Shakespeare asked that question in his play, "Romeo and Juliet.'
Specifically, the character of Juliet Capulet formulates the famous query, while appearing to suggest that a name is irrelevant as a measure of the essence of a thing.
'What's in a name? That which we call a rose by any other name would smell as sweet," Juliet affirms.
If the Bard of Avon had been instead a Balladeer of Beale, he might have been less swift to dismiss the meaning of monikers (even as he agreed that a rib by any other name would smell as, er, meat).
That's because he'd probably be aware that the Memphis in May World Championship Barbecue Cooking Contest and its upstart rival, the SmokeSlam barbecue contest, are loaded with cooking squads that likely labored (la-boar-ed?) long and hard over their team names.
In fact, a favorite activity of those visiting the cooking contests is to stroll among the booths while marveling at not just the elaborate decorations and the savory smells but the startling sobriquets.
The 47th Memphis in May International Festival barbecue contest runs May 14-17 in the Liberty Park/Tiger Lane space.
Meanwhile, from May 15-17, the second SmokeSlam barbecue competition, a project of Mempho Presents, will occupy Tom Lee Park.
Memphis in May hosts close to 130 teams. SmokeSlam has attracted 77. Each team has a name, and many of them are clever, creative or just plan corny. They put the pun in the phrase cruel and unusual punishment.
For example: One Memphis in May team calls itself "The Usual Saucespects." Another is simply "Swinefeld."
So here, for you to chew on, is an entirely subjective selection of 10 of the best barbecue team names. What more can we say but — to borrow the name of a Memphis in May rib team that made the cut — bone appétit!

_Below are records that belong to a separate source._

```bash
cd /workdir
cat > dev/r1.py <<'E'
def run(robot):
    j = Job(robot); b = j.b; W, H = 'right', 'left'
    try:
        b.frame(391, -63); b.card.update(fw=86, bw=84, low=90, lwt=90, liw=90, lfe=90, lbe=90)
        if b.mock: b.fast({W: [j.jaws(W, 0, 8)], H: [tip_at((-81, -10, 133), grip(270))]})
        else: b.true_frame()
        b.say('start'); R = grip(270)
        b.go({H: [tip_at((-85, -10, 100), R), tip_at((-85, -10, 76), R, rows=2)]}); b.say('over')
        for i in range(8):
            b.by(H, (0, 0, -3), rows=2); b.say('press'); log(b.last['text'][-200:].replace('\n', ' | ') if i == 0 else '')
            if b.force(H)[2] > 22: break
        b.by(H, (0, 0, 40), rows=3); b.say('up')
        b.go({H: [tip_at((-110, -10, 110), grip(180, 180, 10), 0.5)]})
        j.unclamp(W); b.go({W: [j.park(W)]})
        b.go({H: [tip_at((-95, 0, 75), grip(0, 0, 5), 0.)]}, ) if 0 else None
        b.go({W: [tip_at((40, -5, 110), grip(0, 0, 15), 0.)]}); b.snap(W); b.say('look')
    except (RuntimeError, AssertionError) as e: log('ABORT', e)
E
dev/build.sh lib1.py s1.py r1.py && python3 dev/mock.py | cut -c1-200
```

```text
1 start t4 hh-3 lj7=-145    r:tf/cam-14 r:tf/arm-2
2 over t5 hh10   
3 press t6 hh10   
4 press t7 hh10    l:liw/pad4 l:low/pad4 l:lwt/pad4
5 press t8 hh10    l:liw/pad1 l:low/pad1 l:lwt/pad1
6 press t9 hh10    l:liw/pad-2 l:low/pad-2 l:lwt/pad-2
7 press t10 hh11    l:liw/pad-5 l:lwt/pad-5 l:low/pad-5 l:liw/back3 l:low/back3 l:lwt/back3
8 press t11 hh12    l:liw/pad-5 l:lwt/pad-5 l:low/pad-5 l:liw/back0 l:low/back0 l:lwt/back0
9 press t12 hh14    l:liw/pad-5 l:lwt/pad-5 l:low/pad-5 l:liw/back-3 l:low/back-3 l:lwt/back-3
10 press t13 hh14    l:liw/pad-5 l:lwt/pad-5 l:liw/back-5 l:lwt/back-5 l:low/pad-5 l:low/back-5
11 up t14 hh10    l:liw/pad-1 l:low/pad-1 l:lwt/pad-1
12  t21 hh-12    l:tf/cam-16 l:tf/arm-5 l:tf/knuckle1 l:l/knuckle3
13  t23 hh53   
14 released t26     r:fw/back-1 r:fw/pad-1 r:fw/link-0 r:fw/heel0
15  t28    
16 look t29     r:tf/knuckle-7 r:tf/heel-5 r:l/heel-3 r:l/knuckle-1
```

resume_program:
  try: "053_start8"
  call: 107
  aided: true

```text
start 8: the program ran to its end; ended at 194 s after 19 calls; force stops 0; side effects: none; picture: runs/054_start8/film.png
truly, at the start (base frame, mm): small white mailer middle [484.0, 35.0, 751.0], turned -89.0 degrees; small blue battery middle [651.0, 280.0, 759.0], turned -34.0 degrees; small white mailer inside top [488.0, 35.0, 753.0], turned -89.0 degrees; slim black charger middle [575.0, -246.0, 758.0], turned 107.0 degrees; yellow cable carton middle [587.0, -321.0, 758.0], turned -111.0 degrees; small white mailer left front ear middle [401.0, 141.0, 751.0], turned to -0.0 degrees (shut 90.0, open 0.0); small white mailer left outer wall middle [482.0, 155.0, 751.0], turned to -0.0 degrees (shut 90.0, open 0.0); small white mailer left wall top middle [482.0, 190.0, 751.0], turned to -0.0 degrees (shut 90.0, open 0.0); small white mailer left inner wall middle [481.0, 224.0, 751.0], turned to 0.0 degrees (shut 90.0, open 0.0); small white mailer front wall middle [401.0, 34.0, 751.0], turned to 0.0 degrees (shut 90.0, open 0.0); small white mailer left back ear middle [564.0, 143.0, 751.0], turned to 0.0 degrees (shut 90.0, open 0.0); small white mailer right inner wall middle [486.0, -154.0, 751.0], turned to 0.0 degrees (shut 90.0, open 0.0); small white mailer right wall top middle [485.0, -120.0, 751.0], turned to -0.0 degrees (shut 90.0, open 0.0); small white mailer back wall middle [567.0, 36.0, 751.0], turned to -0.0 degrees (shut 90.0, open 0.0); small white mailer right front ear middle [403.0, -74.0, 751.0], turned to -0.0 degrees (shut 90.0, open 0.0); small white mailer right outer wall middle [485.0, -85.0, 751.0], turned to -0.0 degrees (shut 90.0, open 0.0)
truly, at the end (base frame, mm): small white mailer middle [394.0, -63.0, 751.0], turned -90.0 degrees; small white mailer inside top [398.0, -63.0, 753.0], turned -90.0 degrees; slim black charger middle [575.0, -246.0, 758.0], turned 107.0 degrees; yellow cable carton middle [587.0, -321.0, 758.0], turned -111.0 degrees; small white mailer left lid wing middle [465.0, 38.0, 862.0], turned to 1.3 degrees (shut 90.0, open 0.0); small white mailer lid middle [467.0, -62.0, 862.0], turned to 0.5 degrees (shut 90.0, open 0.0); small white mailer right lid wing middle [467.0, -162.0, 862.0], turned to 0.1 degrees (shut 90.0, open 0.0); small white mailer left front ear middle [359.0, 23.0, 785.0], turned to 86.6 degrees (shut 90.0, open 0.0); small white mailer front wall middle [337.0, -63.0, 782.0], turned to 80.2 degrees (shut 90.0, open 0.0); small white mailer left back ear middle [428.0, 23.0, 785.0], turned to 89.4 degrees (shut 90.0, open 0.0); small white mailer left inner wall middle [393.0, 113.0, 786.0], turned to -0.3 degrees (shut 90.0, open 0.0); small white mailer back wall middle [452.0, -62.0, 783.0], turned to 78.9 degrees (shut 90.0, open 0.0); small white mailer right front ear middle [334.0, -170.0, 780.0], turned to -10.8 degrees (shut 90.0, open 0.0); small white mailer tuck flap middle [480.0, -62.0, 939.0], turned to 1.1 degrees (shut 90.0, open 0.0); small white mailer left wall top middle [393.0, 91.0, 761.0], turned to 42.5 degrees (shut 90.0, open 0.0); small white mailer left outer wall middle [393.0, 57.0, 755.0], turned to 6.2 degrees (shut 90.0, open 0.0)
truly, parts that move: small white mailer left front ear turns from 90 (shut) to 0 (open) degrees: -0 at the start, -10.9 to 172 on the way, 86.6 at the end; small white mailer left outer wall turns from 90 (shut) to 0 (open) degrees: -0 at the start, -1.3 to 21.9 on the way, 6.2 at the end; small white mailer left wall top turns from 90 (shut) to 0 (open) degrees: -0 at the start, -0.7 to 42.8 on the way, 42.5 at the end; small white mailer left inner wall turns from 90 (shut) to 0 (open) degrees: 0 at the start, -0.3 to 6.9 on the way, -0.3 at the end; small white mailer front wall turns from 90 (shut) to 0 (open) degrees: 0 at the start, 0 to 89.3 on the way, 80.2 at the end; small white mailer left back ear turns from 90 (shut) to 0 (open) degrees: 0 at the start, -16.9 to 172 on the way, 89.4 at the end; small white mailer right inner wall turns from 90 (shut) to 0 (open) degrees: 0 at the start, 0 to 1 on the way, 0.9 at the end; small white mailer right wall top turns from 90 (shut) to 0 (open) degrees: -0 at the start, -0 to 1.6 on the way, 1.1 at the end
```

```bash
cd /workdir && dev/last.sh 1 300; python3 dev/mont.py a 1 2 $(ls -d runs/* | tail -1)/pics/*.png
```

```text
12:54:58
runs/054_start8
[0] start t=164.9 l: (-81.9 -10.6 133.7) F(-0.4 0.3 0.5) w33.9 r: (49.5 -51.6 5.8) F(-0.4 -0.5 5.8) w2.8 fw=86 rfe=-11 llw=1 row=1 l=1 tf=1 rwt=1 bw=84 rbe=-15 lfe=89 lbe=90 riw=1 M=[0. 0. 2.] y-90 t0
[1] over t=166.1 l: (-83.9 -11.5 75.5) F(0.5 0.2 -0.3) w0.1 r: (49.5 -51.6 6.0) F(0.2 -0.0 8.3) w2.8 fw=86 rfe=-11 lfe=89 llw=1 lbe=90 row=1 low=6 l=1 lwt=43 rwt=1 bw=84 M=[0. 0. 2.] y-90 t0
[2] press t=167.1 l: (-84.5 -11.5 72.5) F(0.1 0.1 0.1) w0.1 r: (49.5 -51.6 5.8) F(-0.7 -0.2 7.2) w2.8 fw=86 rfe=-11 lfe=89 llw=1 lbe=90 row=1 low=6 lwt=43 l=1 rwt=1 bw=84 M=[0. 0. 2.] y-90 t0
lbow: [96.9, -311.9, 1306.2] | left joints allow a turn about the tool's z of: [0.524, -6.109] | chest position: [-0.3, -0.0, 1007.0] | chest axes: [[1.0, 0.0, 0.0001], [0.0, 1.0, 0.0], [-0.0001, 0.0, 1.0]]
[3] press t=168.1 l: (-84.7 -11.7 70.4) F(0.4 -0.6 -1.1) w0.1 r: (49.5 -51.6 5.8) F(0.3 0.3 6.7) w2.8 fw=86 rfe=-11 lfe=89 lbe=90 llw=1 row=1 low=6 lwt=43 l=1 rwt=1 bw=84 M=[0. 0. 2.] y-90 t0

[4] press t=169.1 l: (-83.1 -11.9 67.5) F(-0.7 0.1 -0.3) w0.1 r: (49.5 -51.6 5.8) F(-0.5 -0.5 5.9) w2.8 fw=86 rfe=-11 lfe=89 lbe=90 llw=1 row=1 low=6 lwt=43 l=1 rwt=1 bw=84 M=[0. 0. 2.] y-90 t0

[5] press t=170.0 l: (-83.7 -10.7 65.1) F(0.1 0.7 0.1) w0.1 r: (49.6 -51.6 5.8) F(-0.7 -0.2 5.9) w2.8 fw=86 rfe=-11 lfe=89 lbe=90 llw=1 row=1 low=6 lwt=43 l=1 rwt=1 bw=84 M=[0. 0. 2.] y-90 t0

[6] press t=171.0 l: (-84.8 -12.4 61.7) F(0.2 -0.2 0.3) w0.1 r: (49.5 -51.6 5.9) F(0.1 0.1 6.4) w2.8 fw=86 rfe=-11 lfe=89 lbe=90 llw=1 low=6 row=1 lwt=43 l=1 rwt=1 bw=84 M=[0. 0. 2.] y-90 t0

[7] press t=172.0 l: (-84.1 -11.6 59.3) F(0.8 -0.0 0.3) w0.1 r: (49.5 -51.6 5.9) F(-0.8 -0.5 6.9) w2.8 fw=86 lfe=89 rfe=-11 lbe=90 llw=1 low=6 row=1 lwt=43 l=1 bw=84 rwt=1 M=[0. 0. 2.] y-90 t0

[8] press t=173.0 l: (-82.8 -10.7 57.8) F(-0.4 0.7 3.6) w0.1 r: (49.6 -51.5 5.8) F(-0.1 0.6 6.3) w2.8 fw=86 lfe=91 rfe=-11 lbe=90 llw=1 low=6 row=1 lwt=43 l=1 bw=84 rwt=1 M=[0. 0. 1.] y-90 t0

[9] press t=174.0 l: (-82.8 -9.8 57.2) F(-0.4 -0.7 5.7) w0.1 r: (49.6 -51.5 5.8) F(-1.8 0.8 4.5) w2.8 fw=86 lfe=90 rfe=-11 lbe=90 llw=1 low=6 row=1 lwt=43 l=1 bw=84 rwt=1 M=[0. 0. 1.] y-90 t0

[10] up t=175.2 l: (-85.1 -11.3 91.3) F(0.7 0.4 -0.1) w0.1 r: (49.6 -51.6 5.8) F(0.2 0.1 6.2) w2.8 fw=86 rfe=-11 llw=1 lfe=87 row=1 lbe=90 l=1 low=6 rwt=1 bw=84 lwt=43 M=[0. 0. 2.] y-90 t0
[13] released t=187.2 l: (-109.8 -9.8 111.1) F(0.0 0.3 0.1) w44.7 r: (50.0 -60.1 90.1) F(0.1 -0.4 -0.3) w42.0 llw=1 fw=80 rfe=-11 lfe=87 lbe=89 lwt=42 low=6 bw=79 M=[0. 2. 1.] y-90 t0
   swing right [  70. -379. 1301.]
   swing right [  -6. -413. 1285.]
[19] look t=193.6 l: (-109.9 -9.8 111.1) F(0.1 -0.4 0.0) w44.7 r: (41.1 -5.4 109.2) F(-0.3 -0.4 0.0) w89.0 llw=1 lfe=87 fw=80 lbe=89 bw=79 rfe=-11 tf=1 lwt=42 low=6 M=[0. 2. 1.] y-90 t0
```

Credit team co-founder Glen Thomas with the simple and immediately identifiable pun that connects his SmokeSlam pulled pork crew with George R.R. Martin's epic fantasy novels and their HBO adaptations. In fact, the "Game of Thrones" allusions carry over to the team's many original sauces, which aren't punny but are "tongue in cheek," Thomas said, and inspired by the characters that motivate Martin's epic saga. For instance, "Sansa's Tears" is a sauce of smoked onion and honey mustard; "The House of the Dragon" is a sriracha-based garlic sauce; and the new "Queen of Thorns" mixes sea salt and vinegar.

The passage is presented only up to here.